Les Chroniques de Sire Jean Froissart/Livre I, Partie II/Chapitre XXXIV

Texte établi par J. A. C. Buchon (Ip. 344-345).

CHAPITRE XXXIV.


Comment les Anglois firent fossoyer et haier leurs archers ; et comment le cardinal de Pierregort prit congé du roi de France et du prince de Galles.


Vous avez bien ouï conter ci-dessus comment le cardinal de Pierregort se mit en peine, ce dimanche tout le jour, de chevaucher de l’un à l’autre pour accorder ces deux seigneurs, le roi de France et le prince de Galles : mais il n’en put à chef venir, et furent basses vespres quand il se partit et rentra en Poitiers.

Ce dimanche se tinrent les François tout le jour sur les champs, et au soir ils se trairent en leur logis et se aisèrent de ce qu’ils eurent. Ils avoient bien de quoi vivre, et pourvéances assez largement ; et les Anglois en avoient grand deffaute. C’étoit la chose qui plus les ébahissoit ; car ils ne savoient où ni quel part aller fourrager, si fort leur étoit le pas clos ; ni ils ne pouvoient partir de là sans le danger des François. Au voir dire, ils ne ressoignoient point tant la bataille comme ils faisoient ce que on ne les tenist en cel état, ainsi comme pour assiégés et affamés.

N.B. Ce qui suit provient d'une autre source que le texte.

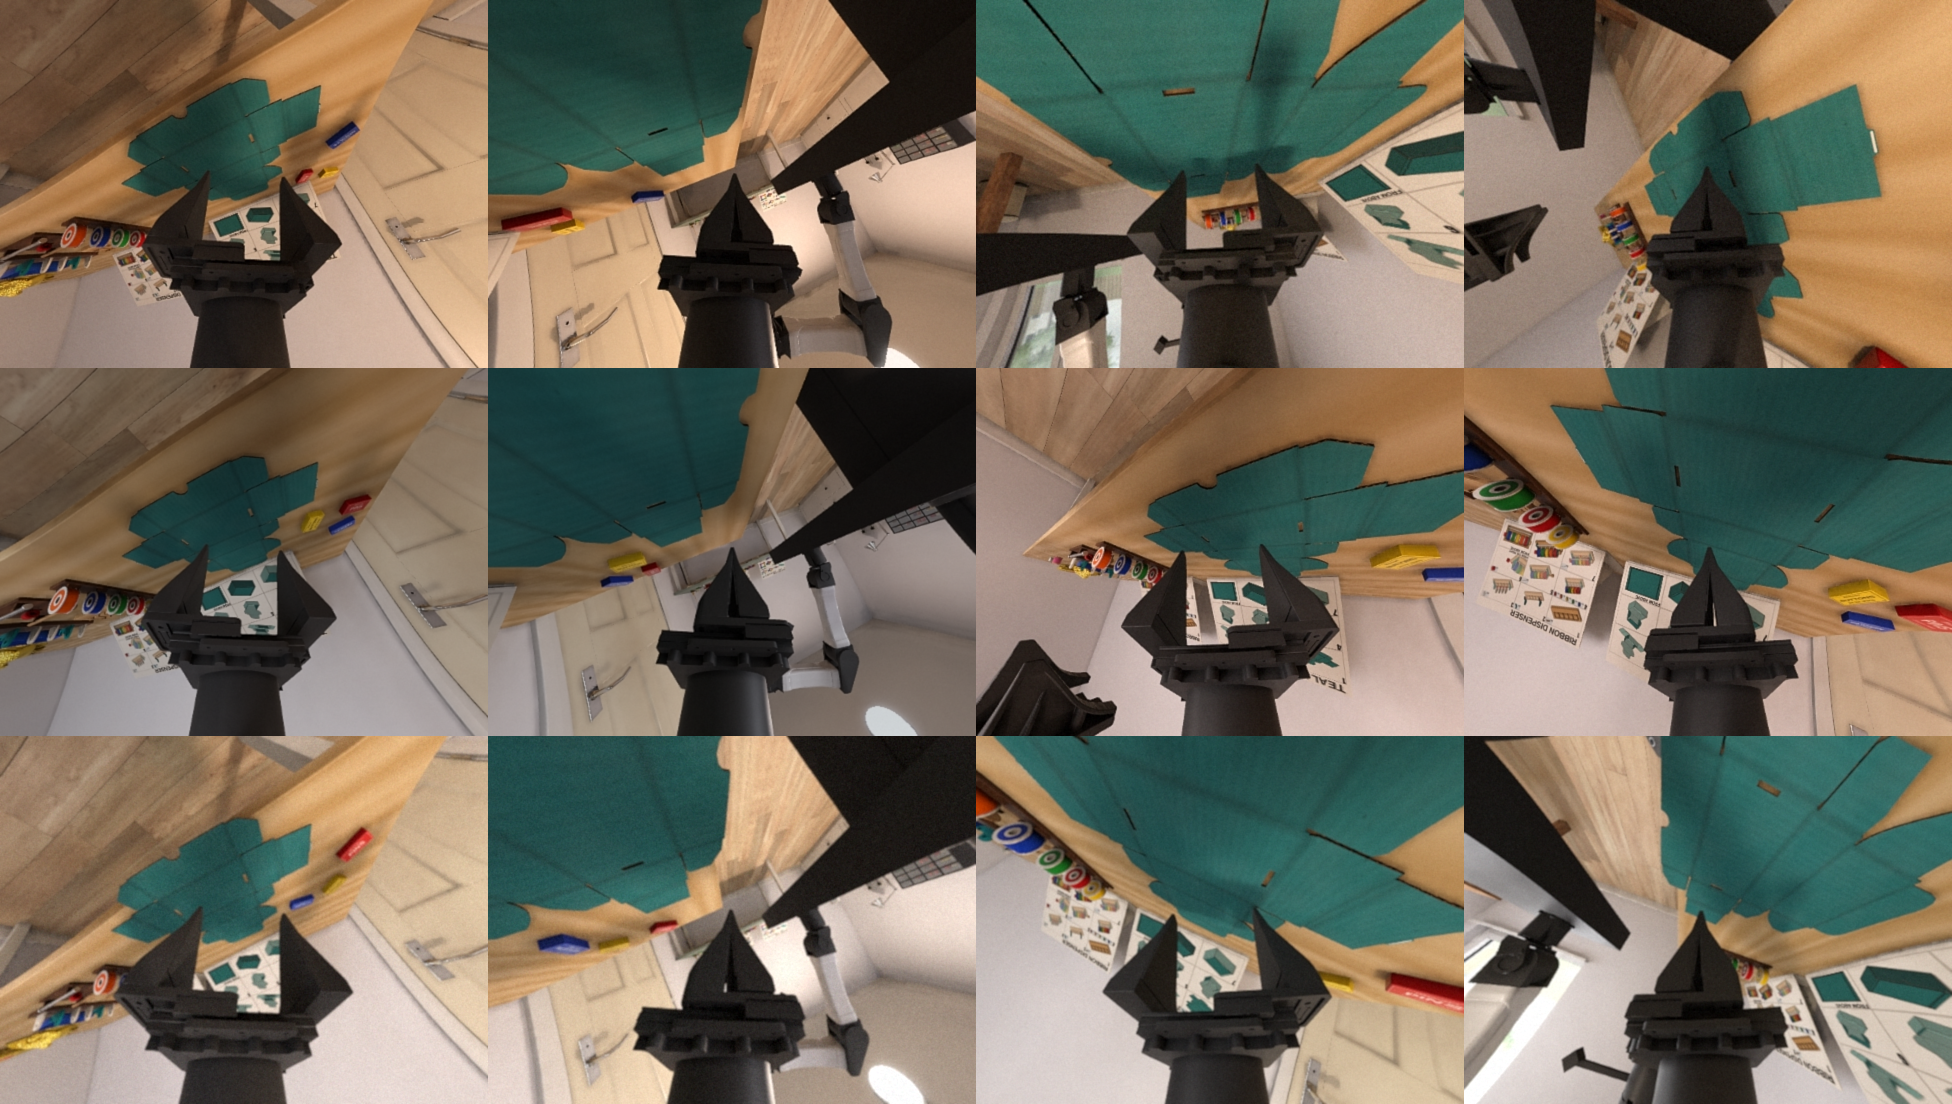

Le dimanche tout le jour entendirent eux parfaitement à leur besogne, et le passèrent au plus bel qu’ils purent, et firent fossoyer et haier leurs archers autour d’eux, pour être plus forts. Quand vint le lundi au matin, le prince et ses gens furent tous tantôt appareillés et mis en ordonnance, ainsi comme devant, sans eux desroier ni effrayer ; et en telle manière firent les François. Environ soleil levant ce lundi matin revint le dit cardinal de Pierregort en l’ost de l’un et de l’autre, et les cuida par son prêchement accorder : mais il ne put ; et lui fut dit yreusement des François que il retournât à Poitiers, ou là où il lui plairoit, et que plus ne portât aucunes paroles de traité ni d’accord, car il lui en pourroit bien mal prendre. Le cardinal qui s’en ensonnioit en espèce de bien, ne se voult pas bouter en péril, mais prit congé du roi de France, car il vit bien qu’il se travailloit en vain ; et s’en vint au départir devers le prince et lui dit : « Beau fils, faites ce que vous pourrez ; il vous faut combattre ; ni je ne puis trouver nulle grâce d’accord ni de paix devers le roi de France. » Cette dernière parole enfélonnit et encouragea grandement le cœur du prince, et répondit : « C’est bien l’intention de nous et des nôtres, et Dieu veuille aider le droit ! »

Ainsi se partit le cardinal du prince et retourna Poitiers. En sa compagnie avoit aucuns apperts écuyers et hommes d’armes qui étoient plus favorables au roi que au prince. Quand ils virent que on se combattroit, ils se emblèrent de leur maître et se boutèrent en la route des François, et firent leur souverain du châtelain d’Amposte[1], qui étoit pour le temps de l’hôtel dudit cardinal et vaillant homme d’armes durement. Et de ce ne se aperçut point le cardinal, ni n’en sçut rien jusques à ce qu’il fût revenu à Poitiers ; car si il l’eût sçu, il ne l’eût aucunement souffert, pourtant qu’il avait été traiteur de apaiser, si il eût pu, l’une partie et l’autre.

Or parlerons un petit de l’ordonnance des Anglois, aussi bien qu’avons fait de celle des François.

  1. On trouve ce nom mentionné parmi les membres des Cortès.